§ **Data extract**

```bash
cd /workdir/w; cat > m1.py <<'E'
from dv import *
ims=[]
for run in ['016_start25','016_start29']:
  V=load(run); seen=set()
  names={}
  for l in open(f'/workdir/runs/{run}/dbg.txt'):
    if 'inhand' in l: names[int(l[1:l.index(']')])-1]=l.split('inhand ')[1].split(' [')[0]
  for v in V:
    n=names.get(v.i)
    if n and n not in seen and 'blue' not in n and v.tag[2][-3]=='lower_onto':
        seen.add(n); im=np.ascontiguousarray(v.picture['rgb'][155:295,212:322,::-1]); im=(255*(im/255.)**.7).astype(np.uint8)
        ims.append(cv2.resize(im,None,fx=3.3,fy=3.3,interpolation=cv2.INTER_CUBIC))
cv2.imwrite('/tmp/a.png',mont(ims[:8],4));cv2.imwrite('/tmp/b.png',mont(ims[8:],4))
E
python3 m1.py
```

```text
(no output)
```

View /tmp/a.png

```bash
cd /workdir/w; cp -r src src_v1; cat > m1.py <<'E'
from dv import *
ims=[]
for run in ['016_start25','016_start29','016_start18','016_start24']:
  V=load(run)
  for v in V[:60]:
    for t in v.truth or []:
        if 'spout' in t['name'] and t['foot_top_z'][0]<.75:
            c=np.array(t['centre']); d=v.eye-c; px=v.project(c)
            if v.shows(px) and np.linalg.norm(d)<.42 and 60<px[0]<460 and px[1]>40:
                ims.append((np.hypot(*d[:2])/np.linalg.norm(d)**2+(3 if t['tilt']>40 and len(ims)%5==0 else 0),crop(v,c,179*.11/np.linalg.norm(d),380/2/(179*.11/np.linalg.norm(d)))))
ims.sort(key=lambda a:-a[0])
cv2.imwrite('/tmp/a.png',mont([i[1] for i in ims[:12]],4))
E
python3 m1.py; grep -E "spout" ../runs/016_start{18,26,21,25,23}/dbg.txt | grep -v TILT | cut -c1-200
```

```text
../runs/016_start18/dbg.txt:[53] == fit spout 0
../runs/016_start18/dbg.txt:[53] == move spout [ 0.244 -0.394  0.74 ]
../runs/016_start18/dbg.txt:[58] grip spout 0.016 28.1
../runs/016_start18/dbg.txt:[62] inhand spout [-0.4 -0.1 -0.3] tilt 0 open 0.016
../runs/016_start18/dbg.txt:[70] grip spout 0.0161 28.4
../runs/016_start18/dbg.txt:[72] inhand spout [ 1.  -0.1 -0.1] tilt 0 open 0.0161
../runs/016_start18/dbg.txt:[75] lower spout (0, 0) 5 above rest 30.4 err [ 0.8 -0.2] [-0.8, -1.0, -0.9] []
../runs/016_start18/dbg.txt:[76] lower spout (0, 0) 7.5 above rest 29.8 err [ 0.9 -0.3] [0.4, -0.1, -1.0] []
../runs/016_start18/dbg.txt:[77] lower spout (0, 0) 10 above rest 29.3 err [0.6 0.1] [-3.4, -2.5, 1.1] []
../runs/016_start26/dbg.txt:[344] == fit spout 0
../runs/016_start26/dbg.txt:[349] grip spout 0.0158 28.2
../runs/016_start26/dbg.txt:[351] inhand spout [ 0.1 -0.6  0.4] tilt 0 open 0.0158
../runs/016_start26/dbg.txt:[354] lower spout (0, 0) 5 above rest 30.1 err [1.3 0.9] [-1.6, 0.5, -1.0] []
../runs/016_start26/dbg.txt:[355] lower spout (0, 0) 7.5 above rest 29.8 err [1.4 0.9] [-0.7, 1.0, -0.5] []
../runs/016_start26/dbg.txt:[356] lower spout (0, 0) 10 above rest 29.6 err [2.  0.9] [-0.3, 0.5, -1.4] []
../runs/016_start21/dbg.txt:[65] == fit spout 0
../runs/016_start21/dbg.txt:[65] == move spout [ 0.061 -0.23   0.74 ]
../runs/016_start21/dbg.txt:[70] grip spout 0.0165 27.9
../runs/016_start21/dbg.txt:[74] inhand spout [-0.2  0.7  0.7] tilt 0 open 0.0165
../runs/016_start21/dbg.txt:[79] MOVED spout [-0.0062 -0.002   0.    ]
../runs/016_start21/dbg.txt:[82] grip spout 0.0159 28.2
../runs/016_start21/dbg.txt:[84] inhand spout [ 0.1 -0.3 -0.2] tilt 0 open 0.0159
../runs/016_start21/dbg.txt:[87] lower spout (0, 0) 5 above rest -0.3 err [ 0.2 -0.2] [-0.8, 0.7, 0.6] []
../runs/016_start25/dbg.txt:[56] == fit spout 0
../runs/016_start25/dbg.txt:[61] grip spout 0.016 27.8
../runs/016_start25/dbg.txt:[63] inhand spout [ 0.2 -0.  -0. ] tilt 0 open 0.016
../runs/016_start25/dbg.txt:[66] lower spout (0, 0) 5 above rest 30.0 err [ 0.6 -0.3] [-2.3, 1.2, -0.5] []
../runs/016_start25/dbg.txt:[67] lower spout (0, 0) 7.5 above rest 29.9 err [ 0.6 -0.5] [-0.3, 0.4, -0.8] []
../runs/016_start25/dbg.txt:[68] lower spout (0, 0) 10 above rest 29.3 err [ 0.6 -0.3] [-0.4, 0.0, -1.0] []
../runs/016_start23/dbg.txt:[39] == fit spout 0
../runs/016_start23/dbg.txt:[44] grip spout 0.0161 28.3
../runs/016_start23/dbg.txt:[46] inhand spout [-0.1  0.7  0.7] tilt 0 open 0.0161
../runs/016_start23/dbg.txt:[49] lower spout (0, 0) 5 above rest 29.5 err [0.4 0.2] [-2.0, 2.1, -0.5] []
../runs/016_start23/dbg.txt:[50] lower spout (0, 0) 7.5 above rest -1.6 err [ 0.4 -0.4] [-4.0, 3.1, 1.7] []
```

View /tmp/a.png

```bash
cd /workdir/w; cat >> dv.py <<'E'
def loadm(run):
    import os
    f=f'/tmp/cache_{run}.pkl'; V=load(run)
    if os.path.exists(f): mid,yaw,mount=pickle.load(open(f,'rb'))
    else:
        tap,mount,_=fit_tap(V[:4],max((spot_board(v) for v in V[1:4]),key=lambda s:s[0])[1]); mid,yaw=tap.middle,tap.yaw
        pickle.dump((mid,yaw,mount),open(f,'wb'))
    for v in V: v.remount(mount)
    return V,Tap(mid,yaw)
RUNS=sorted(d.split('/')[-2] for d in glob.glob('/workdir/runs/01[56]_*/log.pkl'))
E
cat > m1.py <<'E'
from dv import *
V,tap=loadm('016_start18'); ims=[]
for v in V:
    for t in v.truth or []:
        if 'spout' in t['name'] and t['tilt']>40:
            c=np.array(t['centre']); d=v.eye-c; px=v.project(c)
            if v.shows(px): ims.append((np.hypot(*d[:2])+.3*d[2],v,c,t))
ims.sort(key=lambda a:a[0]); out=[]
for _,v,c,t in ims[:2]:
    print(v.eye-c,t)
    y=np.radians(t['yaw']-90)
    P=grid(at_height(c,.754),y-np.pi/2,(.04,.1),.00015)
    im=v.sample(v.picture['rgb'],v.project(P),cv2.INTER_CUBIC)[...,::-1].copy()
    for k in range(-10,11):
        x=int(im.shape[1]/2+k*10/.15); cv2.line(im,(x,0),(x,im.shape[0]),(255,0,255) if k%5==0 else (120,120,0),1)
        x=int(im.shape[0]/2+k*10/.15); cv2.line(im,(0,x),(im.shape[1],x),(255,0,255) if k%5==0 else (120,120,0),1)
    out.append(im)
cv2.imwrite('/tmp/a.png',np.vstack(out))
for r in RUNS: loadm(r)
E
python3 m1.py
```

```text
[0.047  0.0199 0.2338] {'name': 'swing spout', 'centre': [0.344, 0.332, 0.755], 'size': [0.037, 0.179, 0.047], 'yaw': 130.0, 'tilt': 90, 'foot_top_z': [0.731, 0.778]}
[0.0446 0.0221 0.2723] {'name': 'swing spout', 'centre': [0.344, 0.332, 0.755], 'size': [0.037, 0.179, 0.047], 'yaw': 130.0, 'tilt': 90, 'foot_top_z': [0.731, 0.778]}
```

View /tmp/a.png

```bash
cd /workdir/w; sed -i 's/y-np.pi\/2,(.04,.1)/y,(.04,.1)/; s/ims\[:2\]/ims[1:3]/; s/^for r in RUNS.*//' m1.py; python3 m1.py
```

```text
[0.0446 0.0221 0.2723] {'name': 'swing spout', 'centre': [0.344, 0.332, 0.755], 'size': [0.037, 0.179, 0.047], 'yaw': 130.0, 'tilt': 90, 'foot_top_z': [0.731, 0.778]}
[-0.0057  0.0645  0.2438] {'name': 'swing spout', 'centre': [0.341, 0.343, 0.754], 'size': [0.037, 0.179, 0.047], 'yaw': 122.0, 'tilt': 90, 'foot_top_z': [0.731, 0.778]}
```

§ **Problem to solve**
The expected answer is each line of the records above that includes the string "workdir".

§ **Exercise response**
cd /workdir/w; cat > m1.py <<'E'
  for l in open(f'/workdir/runs/{run}/dbg.txt'):
cd /workdir/w; cp -r src src_v1; cat > m1.py <<'E'
cd /workdir/w; cat >> dv.py <<'E'
RUNS=sorted(d.split('/')[-2] for d in glob.glob('/workdir/runs/01[56]_*/log.pkl'))
cd /workdir/w; sed -i 's/y-np.pi\/2,(.04,.1)/y,(.04,.1)/; s/ims\[:2\]/ims[1:3]/; s/^for r in RUNS.*//' m1.py; python3 m1.py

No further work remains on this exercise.